The Winding Way to Finding Our True Selves

by | Mar 1, 2022 | Art Tours

Dr Gindi is one of Switzerland’s foremost sculptors. Every month in "Art Views" she shares her reflections on art from an artist’s perspective. Educated as a medical doctor, she sees her work as a means of exploring notions of infinity and metamorphosis.

In my last two columns, I have reflected on some of the obstacles that hinder our potential and are central to my sculptures in the series “Fractured Reality.” The accelerated pace of our media-saturated world today bombards us with an overwhelming stream of information that can fuel our mounting alienation if we allow ourselves to succumb to fear and shame. Grappling with these debilitating states of mind alleviates their nefarious effect and opens the door to transformative experiences that offer ways of countering the lack of empathy and ensuing estrangement that plague our global societies. Paradoxically, technological advancements hold the promise of interconnectivity yet these tools that claim to facilitate togetherness often exacerbate isolation. On the other hand, the complex challenges we face are a natural part of life and can provide opportunities for growth and transformation. 

I have witnessed how religious practices, philosophical enquiry, psychoanalysis also propose transformative paths to self-discovery as do the creative processes that imbue artworks and engage viewers. My series “Finding Ways” addresses the prospect of cherishing the imperfections that we feel compelled to conceal and eschew. In the bronze sculpture Sancta’s Broken Halo, a young woman exudes serenity and radiance. The golden patina of the bust emits a brightness echoed in the confidence of her forward-looking gaze. This brilliance further emanates from the aureole encircling her head like a crown, its cracks evoking the fractures that she has faced and overcome by revealing her vulnerability rather than repressing it.
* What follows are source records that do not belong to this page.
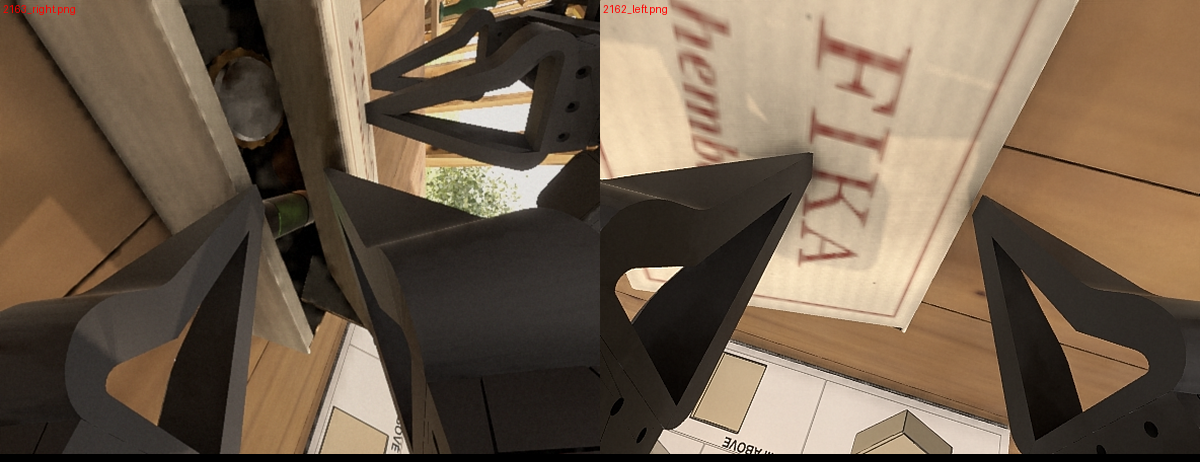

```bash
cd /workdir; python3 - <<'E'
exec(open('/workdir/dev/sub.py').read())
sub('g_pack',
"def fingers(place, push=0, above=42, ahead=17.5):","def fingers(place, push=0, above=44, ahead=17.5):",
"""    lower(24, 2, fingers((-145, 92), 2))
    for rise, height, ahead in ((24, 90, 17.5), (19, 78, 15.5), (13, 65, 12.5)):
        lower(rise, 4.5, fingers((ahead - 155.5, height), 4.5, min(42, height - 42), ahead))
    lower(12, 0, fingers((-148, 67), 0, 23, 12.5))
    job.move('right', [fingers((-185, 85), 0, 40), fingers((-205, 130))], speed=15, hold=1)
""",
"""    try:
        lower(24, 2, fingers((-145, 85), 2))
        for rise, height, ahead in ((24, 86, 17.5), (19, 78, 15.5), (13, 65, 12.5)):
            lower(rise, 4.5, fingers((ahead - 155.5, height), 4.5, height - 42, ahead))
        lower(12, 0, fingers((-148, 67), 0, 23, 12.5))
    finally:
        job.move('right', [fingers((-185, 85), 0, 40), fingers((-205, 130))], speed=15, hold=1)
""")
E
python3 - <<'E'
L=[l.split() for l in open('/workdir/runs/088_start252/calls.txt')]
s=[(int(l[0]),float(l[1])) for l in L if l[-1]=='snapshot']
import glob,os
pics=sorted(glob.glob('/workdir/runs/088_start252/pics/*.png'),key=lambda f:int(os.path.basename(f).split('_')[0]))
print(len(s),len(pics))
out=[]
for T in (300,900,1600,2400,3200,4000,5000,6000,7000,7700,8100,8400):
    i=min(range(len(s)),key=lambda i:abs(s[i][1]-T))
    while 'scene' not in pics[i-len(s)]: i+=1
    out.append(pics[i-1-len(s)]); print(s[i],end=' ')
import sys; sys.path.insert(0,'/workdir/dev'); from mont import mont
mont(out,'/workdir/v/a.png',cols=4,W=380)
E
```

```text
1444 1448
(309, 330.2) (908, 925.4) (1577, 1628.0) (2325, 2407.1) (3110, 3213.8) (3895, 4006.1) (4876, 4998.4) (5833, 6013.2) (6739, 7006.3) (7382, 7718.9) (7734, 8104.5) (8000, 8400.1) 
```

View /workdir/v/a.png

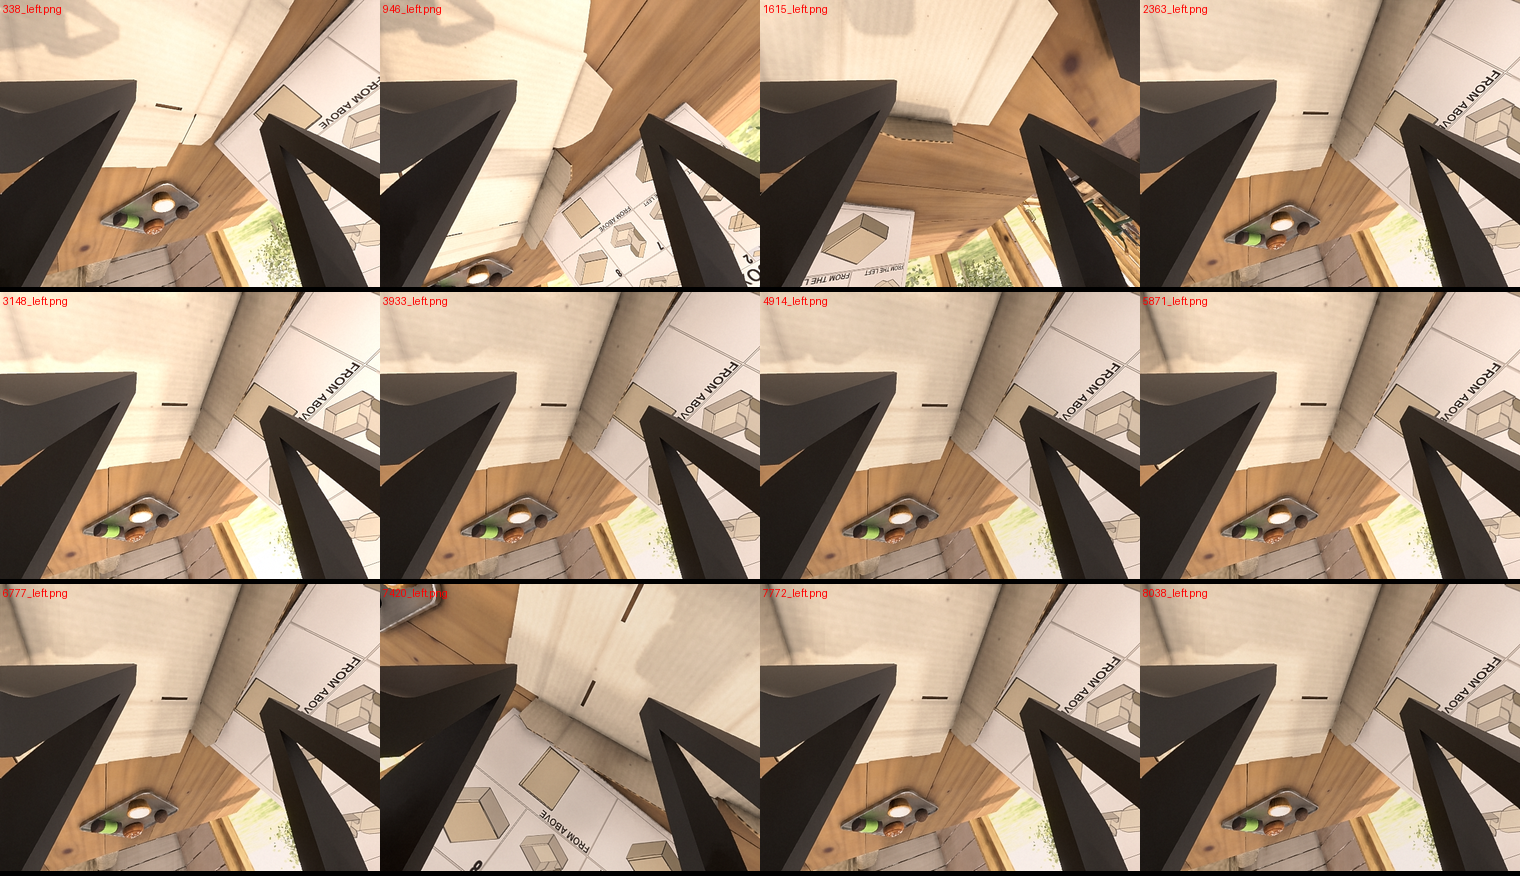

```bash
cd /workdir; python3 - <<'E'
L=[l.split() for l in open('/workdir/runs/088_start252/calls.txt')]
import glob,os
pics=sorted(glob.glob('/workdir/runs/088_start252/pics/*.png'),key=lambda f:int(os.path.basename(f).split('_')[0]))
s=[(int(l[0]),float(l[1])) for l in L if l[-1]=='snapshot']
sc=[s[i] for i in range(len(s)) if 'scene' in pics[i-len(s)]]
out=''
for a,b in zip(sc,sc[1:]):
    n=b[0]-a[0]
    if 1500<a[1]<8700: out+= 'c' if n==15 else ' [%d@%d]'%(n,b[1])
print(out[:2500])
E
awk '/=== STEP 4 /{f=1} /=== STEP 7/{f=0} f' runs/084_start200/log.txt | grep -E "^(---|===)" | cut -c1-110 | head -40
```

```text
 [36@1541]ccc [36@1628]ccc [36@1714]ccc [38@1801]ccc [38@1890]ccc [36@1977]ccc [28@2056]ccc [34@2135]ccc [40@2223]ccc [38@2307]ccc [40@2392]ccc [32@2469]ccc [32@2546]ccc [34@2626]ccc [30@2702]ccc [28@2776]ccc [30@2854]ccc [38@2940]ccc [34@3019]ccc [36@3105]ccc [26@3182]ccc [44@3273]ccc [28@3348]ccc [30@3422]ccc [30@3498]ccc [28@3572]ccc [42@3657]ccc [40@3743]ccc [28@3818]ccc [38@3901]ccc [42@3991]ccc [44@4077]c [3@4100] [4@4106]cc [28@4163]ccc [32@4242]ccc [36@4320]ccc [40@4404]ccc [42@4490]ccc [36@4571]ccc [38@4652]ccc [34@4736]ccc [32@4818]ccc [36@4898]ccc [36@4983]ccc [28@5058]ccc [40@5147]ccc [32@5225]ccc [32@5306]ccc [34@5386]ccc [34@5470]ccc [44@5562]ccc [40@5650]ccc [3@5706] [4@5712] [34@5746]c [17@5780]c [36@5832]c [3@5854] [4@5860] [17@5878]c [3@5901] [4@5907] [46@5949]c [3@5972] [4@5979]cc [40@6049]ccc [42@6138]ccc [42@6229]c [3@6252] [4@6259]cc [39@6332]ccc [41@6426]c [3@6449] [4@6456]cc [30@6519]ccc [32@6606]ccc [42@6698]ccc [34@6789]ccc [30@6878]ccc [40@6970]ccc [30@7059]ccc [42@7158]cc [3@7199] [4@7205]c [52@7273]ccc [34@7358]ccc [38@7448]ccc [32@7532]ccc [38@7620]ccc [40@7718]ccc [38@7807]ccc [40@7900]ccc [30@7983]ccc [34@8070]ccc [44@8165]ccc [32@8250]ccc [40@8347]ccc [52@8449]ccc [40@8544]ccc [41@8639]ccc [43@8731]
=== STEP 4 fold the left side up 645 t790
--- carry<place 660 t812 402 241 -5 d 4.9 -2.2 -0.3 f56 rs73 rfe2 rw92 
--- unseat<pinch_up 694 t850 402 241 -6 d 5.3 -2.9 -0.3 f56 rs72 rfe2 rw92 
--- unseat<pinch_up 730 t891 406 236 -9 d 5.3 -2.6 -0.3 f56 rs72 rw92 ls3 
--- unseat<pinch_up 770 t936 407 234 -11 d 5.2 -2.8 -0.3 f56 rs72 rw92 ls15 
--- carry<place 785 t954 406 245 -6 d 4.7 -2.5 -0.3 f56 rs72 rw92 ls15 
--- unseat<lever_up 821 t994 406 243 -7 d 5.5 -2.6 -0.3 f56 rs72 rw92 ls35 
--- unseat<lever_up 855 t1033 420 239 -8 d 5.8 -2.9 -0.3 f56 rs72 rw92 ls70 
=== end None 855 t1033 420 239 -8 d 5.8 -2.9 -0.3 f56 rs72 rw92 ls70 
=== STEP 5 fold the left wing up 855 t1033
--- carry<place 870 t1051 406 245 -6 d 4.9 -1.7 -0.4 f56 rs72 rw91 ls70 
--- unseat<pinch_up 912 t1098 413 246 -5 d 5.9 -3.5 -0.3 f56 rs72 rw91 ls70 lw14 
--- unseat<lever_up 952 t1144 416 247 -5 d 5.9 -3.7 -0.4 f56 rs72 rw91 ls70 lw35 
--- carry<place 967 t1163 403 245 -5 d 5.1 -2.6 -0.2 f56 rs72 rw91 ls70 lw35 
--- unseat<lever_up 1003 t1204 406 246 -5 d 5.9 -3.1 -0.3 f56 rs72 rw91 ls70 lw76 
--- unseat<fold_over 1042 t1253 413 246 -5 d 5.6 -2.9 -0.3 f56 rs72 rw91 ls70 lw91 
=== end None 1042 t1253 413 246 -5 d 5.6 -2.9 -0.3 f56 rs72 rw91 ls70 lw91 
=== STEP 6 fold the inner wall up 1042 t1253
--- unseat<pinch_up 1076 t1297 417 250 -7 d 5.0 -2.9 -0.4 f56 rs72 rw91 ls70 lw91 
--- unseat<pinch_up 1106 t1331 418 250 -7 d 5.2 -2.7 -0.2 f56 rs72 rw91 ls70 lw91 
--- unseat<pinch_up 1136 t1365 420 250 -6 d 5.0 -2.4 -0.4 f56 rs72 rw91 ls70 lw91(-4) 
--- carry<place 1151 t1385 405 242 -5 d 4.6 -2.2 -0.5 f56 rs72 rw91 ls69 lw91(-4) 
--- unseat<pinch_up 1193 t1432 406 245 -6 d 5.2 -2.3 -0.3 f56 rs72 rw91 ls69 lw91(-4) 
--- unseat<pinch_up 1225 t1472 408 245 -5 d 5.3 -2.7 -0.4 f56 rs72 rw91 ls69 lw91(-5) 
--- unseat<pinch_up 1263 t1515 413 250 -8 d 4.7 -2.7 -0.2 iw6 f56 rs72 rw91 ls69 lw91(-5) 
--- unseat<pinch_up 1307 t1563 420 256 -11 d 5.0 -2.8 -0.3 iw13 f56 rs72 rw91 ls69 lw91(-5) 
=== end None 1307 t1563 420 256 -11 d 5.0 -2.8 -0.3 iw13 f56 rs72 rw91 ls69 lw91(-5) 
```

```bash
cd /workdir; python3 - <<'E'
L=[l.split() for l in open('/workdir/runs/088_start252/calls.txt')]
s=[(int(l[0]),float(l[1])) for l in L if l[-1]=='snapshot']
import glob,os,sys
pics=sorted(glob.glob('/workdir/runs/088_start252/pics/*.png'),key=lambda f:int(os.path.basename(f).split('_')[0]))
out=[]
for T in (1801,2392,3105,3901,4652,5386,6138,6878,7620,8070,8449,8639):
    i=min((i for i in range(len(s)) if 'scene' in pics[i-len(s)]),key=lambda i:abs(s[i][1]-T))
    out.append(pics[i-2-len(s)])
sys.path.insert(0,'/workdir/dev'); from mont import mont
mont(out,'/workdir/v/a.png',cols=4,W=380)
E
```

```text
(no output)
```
Our wounds and scars thus might be envisioned as badges of courage or medals of honor embellishing instead of marring the images we project of ourselves, which too often conform to an unrealistic ideal that is always shifting and beyond reach. 

Dr Gindi, Sancta’s Broken Halo. 58 x 46 x 34 cm – Bronze 2021

The Japanese tradition of Kintsugi—a centuries-old practice of cementing the broken shards of a shattered vessel with gold-laced lacquer—provides an apt metaphor for embracing fracture and flaws, and thereby transforming fragmented reality into an infinitely more balanced and beautiful state of being.  The philosophical, social, and environmental dimensions of this ancient method of mending objects relate to some of the most pressing global issues today. This no doubt accounts for current interest in the subtle technique by contemporary artists, who incorporate it into their artistic practices in innovative ways. Like pieces of pottery, humans also crack and may even break. People’s lives fall apart. Sancta’s Broken Halo radiates resilience, donning the fissured nimbus as a source of pride rather than sorrow and conveying a process of healing through repair and metamorphosis.

Tea bowl, Satsuma ware, White Satsuma type, Kagoshima prefecture, Japan, 17th century, Edo period, Stoneware with clear, crackled glaze, stained by ink; gold lacquer repairs

My entire body of work can thus be situated in an artistic lineage that privileges the transformative power of art. One of the most far-reaching movements of the twentieth-century, surrealism, sought to transform society through textual and pictorial techniques that gave free reign to the subconscious in order to demolish the confining edifice of rational thought. In turn, they championed analogical processes and the metaphorical power of alchemy to locate the marvelous in the everyday. Transformation is at the very core of American artist Dorothea Tanning’s multifaceted approach. Associated with the surrealists yet guarding her ferociously independent spirit, she created an unclassifiable oeuvre that ranges stylistically from meticulously-rendered figurative paintings of startling and haunting scenes or evanescent abstractions in which the human figure is barely identifiable to visceral soft sculptures evoking the female body, intriguing collages, and poetic writings. One of her most iconic works, titled Birthday (1942), the artist depicts herself staring intently at the viewer. Wearing an unbuttoned Elizabethan-style jacket and a draped skirt fashioned from anthropomorphic twigs, the young Tanning stands barefoot and bare-breasted near a hybrid gryphon-like being. Poised with her hand on the knob of an open door leading to an infinite suite of countless other doors, all partially ajar, Tanning seems both vulnerable and undaunted as she embarks on an inner journey of self-discovery.

Dorothea Tanning, Birthday, 1942. Oil on canvas.

The countenance of the young woman I have portrayed in Sancta’s Broken Halo evinces a similar state of consciousness. Determined and serene, Sancta furrows her brow ever so slightly, hinting at the precarious equilibrium she is striving to maintain. Although broken, her halo shines brightly, lighting the way in her search within while she also sets her sights on the vastness of the territory she is about to explore. Her eyes wide open, she is entranced with the dazzling peacefulness she perceives to be within her grasp. Sancta also seems to be addressing us,  inviting us to follow in her footsteps by relying on our inner compass to guide us as we forge the way to an expansive experience of the self.